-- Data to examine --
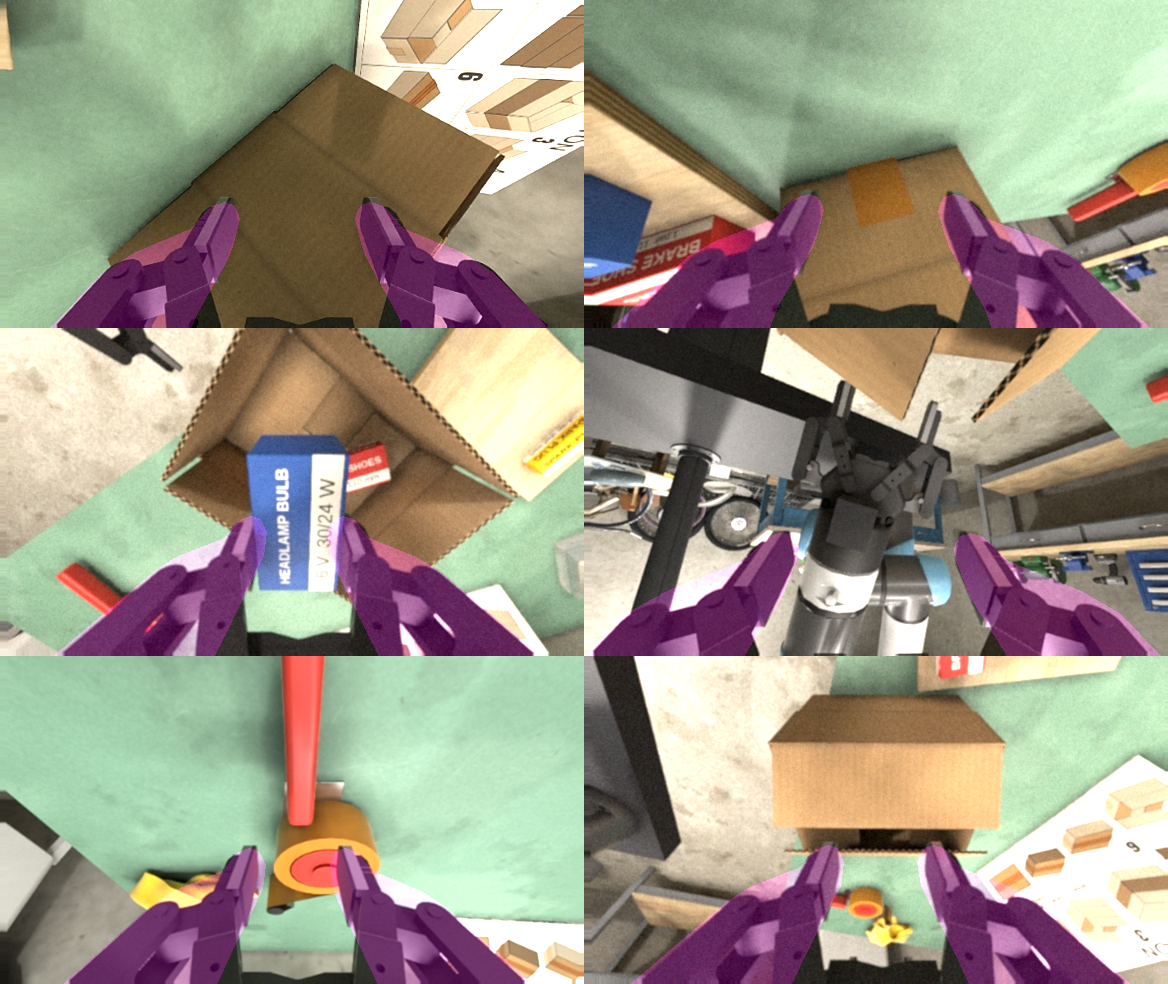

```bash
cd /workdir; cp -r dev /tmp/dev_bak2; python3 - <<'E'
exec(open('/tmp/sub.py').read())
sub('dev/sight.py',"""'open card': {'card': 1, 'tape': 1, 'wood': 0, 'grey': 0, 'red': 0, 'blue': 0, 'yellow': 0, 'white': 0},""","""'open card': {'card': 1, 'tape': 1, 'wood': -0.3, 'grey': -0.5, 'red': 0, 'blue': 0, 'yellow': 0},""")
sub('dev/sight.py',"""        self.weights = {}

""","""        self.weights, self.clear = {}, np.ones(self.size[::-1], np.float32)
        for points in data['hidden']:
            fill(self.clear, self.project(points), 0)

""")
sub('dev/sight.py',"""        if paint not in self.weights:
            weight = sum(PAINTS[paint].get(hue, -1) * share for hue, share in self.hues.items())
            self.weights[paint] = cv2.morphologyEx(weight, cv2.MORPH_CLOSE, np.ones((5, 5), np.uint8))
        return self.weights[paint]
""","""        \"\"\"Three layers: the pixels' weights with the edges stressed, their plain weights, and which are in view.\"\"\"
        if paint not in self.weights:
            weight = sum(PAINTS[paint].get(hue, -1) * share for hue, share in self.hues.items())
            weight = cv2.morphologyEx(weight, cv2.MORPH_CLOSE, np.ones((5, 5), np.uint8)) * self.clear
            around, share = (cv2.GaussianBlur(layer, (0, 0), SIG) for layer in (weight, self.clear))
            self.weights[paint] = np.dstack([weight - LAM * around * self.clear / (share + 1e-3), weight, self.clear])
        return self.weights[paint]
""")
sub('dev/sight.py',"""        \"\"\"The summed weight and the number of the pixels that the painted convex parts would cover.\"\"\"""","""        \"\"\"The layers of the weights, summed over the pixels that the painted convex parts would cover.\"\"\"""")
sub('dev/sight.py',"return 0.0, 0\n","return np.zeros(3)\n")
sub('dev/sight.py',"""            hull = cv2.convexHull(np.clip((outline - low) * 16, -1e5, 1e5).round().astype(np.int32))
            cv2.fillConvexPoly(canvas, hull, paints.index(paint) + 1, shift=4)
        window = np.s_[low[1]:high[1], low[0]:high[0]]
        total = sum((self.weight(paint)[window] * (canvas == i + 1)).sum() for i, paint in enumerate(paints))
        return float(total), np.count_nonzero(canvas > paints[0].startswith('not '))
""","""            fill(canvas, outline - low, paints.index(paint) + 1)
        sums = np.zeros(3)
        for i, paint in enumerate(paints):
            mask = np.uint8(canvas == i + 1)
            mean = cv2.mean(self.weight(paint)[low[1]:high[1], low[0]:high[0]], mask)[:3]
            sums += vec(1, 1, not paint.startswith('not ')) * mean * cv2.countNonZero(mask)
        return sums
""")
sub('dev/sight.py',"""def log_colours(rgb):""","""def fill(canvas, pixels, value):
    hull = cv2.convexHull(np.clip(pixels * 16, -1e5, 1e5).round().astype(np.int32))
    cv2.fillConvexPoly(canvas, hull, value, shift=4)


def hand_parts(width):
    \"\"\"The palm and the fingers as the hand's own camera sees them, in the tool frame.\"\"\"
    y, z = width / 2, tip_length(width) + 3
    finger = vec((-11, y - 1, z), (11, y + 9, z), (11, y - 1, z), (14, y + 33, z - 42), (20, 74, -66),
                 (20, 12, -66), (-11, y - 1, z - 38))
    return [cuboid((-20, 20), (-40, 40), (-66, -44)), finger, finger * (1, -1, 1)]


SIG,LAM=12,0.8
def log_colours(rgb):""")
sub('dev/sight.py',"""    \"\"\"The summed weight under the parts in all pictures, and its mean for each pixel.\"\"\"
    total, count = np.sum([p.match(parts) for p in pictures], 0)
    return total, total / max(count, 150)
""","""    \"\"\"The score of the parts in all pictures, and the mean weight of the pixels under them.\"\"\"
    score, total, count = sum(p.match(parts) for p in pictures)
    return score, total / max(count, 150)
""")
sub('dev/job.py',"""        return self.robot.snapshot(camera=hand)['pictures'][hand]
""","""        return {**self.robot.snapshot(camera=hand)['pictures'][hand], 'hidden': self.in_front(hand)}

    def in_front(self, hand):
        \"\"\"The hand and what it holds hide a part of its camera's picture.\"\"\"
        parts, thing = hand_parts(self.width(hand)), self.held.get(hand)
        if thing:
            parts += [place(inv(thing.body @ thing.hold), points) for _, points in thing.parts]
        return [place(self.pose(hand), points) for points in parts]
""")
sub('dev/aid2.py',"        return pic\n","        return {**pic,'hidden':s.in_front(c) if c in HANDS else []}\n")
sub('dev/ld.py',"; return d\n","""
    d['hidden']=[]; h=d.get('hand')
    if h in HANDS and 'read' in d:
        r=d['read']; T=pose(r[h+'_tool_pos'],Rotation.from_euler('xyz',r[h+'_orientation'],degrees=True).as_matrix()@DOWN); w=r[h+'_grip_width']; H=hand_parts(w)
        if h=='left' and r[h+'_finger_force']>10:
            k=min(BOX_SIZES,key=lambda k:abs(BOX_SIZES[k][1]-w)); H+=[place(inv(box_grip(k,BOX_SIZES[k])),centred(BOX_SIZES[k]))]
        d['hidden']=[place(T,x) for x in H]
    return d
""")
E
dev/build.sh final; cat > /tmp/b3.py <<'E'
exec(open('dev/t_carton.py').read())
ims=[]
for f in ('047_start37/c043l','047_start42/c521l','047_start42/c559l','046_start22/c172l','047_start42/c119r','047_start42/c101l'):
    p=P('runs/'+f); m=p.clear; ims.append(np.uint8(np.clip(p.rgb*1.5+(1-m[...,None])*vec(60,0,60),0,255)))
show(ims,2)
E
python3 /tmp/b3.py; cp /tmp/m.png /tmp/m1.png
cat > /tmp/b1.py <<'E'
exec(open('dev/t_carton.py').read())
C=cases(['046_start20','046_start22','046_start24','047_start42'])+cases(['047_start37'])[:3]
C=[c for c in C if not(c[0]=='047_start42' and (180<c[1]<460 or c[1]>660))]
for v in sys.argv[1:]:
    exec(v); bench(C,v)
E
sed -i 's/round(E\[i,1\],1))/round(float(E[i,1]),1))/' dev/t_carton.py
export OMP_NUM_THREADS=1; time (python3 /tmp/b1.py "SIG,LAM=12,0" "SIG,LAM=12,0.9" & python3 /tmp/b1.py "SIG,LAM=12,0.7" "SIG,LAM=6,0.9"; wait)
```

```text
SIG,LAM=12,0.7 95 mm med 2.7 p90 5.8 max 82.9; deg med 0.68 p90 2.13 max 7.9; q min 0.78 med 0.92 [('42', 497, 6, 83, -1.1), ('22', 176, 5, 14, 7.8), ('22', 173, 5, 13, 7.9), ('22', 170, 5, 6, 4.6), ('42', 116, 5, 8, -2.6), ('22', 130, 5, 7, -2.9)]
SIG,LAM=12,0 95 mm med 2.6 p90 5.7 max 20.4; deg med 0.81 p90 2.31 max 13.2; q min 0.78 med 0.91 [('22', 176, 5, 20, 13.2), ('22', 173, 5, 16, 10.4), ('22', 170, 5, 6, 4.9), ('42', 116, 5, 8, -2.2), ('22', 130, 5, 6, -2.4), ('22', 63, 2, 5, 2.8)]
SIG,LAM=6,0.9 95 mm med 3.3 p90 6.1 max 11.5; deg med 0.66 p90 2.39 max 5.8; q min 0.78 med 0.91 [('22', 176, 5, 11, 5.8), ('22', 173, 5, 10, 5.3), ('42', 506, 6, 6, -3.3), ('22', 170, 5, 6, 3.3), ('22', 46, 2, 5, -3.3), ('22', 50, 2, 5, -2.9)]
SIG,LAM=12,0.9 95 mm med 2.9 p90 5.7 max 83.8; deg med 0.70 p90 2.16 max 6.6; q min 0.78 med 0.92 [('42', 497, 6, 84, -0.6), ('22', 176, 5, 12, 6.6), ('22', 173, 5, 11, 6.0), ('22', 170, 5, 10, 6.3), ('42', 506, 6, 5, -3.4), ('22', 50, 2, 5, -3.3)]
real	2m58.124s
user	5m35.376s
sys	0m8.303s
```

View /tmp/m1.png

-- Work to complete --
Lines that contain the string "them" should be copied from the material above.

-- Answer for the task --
    \"\"\"The palm and the fingers as the hand's own camera sees them, in the tool frame.\"\"\"
""","""    \"\"\"The score of the parts in all pictures, and the mean weight of the pixels under them.\"\"\"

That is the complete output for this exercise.